All of the following provisions apply to persons charged with a misdemeanor or a felony other than a felony listed in division (C)(1) of this section who are committed by the probate court subsequent to the court's or prosecutor's filing of an affidavit for civil commitment under authority of this division:

(a) The chief clinical officer of the entity, hospital, or facility, the managing officer or director of the institution, facility, or jail, or the person to which the defendant is committed or admitted shall do all of the following:

(i) Notify the prosecutor, in writing, of the discharge of the defendant, send the notice at least ten days prior to the discharge unless the discharge is by the probate court, and state in the notice the date on which the defendant will be discharged;

(ii) Notify the prosecutor, in writing, when the defendant is absent without leave or is granted unsupervised, off-grounds movement, and send this notice promptly after the discovery of the absence without leave or prior to the granting of the unsupervised, off-grounds movement, whichever is applicable;

(iii) Notify the prosecutor, in writing, of the change of the defendant's commitment or admission to voluntary status, send the notice promptly upon learning of the change to voluntary status, and state in the notice the date on which the defendant was committed or admitted on a voluntary status.

(b) Upon receiving notice that the defendant will be granted unsupervised, off-grounds movement, the prosecutor either shall re-indict the defendant or promptly notify the court that the prosecutor does not intend to prosecute the charges against the defendant.

(I) If a defendant is convicted of a crime and sentenced to a jail, the defendant's sentence shall be reduced by the total number of days the defendant is confined for evaluation to determine the defendant's competence to stand trial or treatment under this section and sections 2945.37 and 2945.371 of the Revised Code or by the total number of days the defendant is confined for evaluation to determine the defendant's mental condition at the time of the offense charged.

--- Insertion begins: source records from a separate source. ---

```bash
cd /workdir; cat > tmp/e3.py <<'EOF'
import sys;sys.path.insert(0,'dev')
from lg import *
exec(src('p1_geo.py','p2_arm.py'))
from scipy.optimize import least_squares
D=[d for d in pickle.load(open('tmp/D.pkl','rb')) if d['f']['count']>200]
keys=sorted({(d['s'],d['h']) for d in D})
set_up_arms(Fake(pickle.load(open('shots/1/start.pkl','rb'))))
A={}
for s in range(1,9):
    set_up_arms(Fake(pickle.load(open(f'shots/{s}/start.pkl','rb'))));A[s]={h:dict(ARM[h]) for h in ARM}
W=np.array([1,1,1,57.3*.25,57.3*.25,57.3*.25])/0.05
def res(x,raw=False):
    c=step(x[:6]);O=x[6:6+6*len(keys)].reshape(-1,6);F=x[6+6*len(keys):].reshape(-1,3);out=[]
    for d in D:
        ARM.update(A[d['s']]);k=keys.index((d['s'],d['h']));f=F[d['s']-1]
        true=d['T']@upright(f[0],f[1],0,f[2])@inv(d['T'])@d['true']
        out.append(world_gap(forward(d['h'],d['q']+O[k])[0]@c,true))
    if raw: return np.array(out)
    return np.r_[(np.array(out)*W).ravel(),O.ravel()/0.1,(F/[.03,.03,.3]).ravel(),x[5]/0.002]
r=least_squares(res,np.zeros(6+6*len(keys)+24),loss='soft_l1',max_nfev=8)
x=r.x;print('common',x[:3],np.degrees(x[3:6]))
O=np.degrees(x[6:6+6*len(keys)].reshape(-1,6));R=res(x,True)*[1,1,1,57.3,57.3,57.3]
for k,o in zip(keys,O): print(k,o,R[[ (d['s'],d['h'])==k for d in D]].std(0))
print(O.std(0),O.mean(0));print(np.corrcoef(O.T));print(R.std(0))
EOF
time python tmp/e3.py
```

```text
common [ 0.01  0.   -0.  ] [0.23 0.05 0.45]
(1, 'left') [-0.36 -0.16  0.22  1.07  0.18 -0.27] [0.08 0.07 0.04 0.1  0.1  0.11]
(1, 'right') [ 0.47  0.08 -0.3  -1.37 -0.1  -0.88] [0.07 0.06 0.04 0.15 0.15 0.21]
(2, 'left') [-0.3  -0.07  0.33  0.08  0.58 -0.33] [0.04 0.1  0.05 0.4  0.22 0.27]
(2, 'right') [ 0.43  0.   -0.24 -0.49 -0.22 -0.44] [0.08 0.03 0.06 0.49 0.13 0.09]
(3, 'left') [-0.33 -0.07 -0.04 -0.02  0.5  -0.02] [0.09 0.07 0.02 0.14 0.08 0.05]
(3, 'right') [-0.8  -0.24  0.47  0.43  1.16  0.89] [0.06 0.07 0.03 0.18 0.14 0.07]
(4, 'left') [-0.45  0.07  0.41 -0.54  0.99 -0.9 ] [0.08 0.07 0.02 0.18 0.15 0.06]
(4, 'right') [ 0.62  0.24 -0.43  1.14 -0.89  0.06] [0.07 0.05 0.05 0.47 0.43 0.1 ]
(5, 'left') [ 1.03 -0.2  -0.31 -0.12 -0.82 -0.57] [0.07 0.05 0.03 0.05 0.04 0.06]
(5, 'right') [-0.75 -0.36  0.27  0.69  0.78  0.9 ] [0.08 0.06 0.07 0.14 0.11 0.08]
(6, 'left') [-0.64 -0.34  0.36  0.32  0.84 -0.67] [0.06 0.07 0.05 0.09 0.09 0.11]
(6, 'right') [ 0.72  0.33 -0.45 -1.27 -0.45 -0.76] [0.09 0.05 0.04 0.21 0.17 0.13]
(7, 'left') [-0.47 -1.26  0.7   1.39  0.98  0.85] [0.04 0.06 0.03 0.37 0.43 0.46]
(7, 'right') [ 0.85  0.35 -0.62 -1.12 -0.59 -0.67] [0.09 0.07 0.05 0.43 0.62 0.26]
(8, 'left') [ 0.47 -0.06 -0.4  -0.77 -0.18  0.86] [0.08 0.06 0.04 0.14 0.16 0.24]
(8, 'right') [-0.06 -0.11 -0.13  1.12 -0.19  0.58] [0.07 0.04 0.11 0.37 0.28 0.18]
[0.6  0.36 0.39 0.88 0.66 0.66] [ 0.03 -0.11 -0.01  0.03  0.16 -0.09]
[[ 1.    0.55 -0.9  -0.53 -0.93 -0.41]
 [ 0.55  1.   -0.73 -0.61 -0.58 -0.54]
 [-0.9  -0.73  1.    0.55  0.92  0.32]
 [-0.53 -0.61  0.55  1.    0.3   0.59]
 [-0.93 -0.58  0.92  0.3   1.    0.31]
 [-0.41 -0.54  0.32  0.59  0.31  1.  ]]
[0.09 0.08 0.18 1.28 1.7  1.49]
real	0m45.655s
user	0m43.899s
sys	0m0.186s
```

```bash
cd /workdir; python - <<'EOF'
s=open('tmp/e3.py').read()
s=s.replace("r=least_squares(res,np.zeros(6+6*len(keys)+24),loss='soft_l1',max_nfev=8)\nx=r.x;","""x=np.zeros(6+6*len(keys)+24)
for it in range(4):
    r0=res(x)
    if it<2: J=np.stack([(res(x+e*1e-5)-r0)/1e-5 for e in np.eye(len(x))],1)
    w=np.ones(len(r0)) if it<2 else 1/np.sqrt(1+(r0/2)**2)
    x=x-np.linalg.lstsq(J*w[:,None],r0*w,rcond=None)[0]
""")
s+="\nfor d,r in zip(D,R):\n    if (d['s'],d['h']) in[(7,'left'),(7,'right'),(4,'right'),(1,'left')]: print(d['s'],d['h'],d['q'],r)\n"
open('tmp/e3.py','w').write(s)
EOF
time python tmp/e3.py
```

Sec. 2945.39. (A) If a defendant who is charged with an offense described in division (C)(1) of section 2945.38 of the Revised Code is found incompetent to stand trial, after the expiration of the maximum time for treatment as specified in division (C) of that section or after the court finds that there is not a substantial probability that the defendant will become competent to stand trial even if the defendant is provided with a course of treatment, one of the following applies:

(1) The court or the prosecutor may file an affidavit in probate court or with the trial court for civil commitment of the defendant in the manner provided in Chapter 5122. or 5123. of the Revised Code. If the court or prosecutor files an affidavit for civil commitment, the court may detain the defendant for ten days pending civil commitment. If the probate court or trial court commits the defendant subsequent to the court's or prosecutor's filing of an affidavit for civil commitment, the chief clinical officer of the entity, hospital, or facility, the managing officer of the institution, the director of the program, or the person to which the defendant is committed or admitted shall send to the prosecutor the notices described in divisions (H)(4)(a)(i) to (iii) of section 2945.38 of the Revised Code within the periods of time and under the circumstances specified in those divisions.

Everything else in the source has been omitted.